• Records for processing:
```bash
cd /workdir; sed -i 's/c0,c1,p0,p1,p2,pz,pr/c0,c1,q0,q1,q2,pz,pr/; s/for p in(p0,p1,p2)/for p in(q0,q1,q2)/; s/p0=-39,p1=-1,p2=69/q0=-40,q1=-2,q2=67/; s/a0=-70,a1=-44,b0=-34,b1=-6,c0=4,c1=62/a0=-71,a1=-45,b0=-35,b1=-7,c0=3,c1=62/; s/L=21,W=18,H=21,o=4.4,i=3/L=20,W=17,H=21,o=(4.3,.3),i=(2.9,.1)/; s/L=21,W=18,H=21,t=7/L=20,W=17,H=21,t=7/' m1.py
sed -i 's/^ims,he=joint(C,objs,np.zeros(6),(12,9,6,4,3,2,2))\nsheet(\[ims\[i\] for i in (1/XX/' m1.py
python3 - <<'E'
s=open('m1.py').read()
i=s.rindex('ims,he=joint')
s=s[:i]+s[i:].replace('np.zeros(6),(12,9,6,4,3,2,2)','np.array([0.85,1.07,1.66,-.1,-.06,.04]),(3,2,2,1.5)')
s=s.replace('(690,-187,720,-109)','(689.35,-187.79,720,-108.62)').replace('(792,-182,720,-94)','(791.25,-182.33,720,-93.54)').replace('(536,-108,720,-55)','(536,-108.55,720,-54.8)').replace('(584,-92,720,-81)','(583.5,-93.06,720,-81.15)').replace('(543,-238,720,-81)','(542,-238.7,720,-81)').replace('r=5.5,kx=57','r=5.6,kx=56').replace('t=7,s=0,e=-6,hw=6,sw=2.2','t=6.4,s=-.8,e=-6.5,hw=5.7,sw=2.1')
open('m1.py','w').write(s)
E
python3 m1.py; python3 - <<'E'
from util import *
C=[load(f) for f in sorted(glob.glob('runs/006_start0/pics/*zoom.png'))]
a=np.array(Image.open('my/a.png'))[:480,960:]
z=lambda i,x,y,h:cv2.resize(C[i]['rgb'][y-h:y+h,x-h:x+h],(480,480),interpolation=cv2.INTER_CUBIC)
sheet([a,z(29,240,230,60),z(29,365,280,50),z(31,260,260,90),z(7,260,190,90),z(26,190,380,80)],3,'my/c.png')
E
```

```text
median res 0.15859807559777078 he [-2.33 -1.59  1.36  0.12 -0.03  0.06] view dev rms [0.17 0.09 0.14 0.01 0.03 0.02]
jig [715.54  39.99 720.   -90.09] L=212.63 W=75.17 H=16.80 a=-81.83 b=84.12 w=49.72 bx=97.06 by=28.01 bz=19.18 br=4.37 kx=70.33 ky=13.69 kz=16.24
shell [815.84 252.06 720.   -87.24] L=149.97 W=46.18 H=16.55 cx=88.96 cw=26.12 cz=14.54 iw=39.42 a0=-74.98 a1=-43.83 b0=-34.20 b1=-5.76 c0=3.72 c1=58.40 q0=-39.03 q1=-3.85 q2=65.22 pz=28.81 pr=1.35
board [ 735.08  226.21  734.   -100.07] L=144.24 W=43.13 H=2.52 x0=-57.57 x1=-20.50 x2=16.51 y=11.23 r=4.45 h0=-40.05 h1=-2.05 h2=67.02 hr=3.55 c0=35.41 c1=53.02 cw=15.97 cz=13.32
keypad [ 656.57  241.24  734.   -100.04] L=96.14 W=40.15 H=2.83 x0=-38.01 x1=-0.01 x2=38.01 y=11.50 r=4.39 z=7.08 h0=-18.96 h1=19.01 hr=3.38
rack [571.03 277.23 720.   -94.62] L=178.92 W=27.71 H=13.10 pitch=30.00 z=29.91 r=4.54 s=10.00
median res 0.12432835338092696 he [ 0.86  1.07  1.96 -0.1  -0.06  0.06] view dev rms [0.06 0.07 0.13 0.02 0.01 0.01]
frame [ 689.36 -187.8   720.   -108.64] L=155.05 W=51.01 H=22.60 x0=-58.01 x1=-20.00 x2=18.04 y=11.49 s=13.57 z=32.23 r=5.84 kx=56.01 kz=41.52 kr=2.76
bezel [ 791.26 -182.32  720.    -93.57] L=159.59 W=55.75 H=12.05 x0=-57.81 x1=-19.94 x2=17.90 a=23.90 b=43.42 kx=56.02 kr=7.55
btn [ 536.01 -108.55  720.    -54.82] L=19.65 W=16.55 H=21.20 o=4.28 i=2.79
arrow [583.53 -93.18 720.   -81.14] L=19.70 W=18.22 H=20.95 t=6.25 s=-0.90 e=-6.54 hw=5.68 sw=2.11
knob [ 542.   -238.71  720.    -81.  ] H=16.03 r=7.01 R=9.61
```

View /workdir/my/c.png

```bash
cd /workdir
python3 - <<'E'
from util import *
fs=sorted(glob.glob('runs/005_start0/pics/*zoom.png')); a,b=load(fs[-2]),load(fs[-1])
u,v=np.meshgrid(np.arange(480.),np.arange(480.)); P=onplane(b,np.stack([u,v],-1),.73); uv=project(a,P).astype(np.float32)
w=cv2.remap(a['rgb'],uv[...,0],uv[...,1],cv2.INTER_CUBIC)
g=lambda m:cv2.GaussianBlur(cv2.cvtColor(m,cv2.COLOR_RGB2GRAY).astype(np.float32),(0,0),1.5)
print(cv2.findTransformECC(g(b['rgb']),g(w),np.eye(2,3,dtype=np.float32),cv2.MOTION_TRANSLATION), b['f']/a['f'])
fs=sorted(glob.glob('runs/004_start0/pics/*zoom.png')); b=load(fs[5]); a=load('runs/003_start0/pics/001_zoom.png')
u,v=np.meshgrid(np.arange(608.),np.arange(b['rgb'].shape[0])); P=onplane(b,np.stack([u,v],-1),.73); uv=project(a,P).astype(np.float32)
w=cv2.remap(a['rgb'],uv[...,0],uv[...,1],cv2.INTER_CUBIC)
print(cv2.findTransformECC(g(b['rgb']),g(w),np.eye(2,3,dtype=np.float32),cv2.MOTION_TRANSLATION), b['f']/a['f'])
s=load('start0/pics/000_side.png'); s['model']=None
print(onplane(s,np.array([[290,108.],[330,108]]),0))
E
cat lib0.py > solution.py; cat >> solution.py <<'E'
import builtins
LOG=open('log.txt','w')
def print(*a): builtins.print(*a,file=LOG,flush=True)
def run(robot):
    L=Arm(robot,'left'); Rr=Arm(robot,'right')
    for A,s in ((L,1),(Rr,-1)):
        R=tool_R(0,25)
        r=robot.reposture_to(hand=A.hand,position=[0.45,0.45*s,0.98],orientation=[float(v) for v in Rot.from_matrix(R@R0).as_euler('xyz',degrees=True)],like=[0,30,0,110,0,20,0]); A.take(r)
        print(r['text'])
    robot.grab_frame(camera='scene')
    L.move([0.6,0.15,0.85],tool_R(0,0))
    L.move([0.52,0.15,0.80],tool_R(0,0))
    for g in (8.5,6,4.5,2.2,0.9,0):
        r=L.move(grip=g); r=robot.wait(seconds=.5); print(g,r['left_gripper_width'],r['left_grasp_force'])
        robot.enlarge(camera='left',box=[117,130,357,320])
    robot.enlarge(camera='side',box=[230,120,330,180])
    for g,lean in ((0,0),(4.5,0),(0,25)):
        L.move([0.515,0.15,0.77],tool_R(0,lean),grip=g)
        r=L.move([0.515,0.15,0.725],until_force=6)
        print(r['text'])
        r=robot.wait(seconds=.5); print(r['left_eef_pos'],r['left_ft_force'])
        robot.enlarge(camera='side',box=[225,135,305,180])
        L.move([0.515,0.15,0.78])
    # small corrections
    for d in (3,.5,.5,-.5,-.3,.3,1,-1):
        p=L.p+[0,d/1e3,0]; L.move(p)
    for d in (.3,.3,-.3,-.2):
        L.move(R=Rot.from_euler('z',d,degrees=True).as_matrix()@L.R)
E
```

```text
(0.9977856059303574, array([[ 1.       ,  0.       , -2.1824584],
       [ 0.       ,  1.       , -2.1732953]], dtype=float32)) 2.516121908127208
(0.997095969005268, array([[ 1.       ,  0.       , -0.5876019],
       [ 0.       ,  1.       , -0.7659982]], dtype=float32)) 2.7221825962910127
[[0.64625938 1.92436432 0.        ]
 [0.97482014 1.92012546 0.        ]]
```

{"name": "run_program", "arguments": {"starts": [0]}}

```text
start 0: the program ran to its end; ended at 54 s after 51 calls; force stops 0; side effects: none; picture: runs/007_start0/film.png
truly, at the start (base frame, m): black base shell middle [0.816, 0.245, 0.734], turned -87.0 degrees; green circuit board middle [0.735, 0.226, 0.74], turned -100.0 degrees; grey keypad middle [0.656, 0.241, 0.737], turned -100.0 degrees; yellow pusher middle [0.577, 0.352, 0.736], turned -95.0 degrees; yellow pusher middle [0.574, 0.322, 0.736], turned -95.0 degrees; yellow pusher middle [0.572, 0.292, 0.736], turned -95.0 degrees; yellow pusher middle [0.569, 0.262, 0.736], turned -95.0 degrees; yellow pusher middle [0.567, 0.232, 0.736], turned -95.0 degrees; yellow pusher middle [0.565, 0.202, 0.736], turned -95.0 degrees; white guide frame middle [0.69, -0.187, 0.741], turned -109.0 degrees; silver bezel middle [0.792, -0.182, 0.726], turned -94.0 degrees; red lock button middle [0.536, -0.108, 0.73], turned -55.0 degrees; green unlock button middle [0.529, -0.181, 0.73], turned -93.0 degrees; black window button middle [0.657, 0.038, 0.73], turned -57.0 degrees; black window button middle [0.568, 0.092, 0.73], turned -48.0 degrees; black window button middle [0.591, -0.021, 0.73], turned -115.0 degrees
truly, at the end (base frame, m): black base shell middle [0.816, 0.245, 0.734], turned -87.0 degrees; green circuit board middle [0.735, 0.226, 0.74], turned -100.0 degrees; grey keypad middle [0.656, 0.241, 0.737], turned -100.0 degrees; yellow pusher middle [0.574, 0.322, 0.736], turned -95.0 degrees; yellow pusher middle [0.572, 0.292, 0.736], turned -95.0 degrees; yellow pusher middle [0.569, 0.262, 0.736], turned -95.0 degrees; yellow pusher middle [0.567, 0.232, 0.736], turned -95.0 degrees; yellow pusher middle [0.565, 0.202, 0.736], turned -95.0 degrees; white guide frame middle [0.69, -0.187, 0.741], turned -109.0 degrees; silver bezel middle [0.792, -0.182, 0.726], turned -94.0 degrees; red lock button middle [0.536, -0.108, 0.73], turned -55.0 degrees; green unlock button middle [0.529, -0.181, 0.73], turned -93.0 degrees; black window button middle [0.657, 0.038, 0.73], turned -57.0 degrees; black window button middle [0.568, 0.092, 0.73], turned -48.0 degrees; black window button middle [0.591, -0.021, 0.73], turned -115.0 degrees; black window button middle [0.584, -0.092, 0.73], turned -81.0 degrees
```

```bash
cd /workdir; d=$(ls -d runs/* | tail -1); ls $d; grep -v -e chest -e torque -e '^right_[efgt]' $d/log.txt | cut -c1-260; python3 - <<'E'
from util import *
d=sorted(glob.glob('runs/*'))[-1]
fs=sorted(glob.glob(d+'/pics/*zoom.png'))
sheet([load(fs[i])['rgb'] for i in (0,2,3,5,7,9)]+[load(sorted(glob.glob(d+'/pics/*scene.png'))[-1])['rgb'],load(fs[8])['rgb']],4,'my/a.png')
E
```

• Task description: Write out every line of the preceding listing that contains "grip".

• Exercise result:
        r=L.move(grip=g); r=robot.wait(seconds=.5); print(g,r['left_gripper_width'],r['left_grasp_force'])
        L.move([0.515,0.15,0.77],tool_R(0,lean),grip=g)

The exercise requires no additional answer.